Поскольку весьма значительная часть деструктивных процессов вызывается неклостридиальными анаэробами, для культивирования последних должна использоваться сложная техника взятия материала, доставки его в кратчайший срок в лабораторию в сосуде, заполненном инертным газом, и посева в анаэробных условиях на специальные среды. Эта техника пока еще малодоступна. Об анаэробном характере деструкции можно косвенно судить по достоверной или подозреваемой аспирации в анамнезе, по преимущественно гангренозному характеру поражения, по зловонному запаху и сероватому цвету мокроты или плеврального гноя, по появлению газа в полости гнойника или эмпиемы, не сообщающейся с бронхиальным деревом, и по отсутствию роста на обычных средах при посеве методически правильно собранного материала.

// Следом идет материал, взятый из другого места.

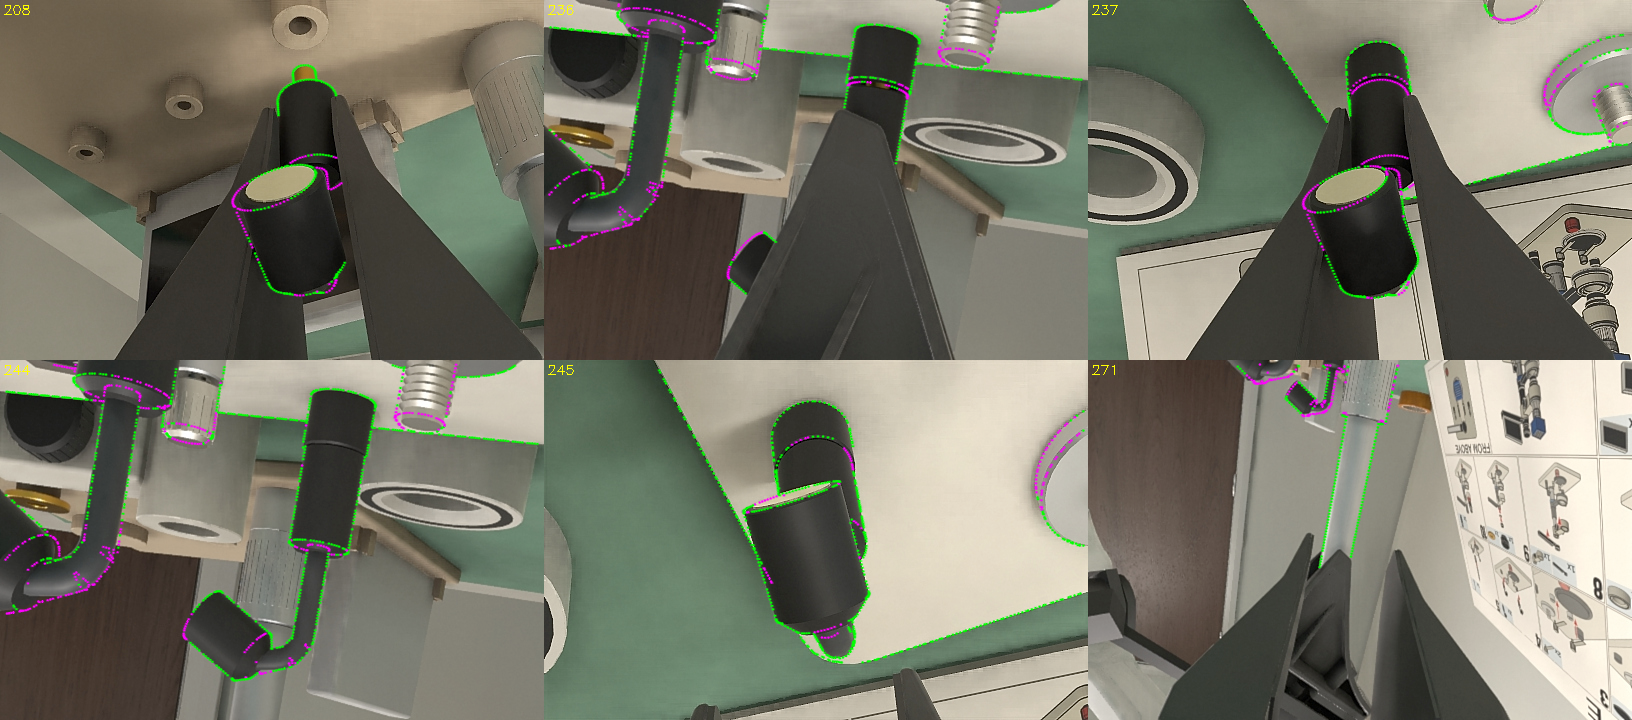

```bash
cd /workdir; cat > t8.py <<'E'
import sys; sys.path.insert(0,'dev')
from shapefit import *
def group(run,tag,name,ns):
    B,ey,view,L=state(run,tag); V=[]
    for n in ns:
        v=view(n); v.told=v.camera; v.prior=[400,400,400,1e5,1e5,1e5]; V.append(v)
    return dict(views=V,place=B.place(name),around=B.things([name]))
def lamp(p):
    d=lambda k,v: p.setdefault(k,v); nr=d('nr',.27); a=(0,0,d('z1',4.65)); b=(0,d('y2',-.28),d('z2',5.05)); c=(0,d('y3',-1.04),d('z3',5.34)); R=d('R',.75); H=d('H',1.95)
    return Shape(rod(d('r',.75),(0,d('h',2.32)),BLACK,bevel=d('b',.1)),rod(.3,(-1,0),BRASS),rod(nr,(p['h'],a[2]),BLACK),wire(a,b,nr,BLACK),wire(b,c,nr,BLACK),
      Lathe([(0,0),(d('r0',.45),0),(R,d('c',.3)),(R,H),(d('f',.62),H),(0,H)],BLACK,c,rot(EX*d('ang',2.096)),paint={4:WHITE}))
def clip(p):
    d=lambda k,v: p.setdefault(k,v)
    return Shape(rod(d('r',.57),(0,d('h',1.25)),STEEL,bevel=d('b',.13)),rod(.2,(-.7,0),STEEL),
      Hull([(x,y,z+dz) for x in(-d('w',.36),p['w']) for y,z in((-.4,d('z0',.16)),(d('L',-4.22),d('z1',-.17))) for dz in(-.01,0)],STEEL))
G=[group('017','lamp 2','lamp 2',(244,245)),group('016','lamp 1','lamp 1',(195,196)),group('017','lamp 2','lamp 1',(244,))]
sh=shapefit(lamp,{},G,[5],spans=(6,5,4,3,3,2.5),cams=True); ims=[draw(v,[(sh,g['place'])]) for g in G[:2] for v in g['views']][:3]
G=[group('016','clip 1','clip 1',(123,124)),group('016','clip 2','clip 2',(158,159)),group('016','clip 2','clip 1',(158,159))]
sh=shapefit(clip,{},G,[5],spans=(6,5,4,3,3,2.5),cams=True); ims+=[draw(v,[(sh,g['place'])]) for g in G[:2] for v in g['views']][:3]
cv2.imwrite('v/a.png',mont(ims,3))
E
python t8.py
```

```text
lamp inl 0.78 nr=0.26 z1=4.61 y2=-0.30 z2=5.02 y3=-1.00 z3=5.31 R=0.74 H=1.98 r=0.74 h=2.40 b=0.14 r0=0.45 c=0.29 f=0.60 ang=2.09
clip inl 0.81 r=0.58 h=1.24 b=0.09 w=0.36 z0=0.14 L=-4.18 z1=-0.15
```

Ценную информацию дает обычная бактериоскопия мазков получаемого для исследования материала.

Инфекционные деструкции легких (главным образом абсцессы) иногда приходится дифференцировать с туберкулезными кавернами, нагноившимися кистами, бронхоэктазиями и полостными формами рака.

Необходимость в дифференцировании абсцесса и туберкулезной каверны возникает обычно при иногда наблюдающемся торпидном начальном течении абсцесса, а также в хронической стадии последнего. Уточнению диагноза помогают наличие или отсутствие других характерных для туберкулеза изменений, данные исследования мокроты на микробактерии, а также иммунологические методы. Для абсцесса в отличие от туберкулеза в большинстве случаев характерны высокая лихорадка и обильное выделение зловонной мокроты в начале заболевания.

Нагноившиеся кисты характеризуются незначительной общей реакцией, четкими тонкими стенками и правильной формой полостей без инфильтрации в окружности. Мокрота необильна и почти никогда не бывает зловонной. Для бронхоэктазий характерны длительный анамнез, часто начинающийся в детстве, типичная локализация преимущественно в нижних долях, отсутствие крупных полостей и инфильтрации легочной ткани, типичные данные обзорной рентгенограммы и бронхографического исследования.

У больных полостной формой рака обычно отсутствуют выраженная гнойная интоксикация и температура. Мокрота скудная и лишена запаха. Рентгенологически при полостной форме опухоли отмечается сравнительно толстостенная округлая полость без уровня жидкости и инфильтрации в окружности с неровными внутренними контурами стенок. Нагноение в ателектазированной легочной ткани дистальнее обтурации бронха центральной опухолью часто дает высокую лихорадку и выраженную общую реакцию. Однако количество мокроты обычно бывает небольшим, и дифференциальный диагноз проводится на основе обнаружения обтурирующей крупный бронх прикорневой тени, лучше выявляемой томографически, а также по данным диагностической бронхоскопии.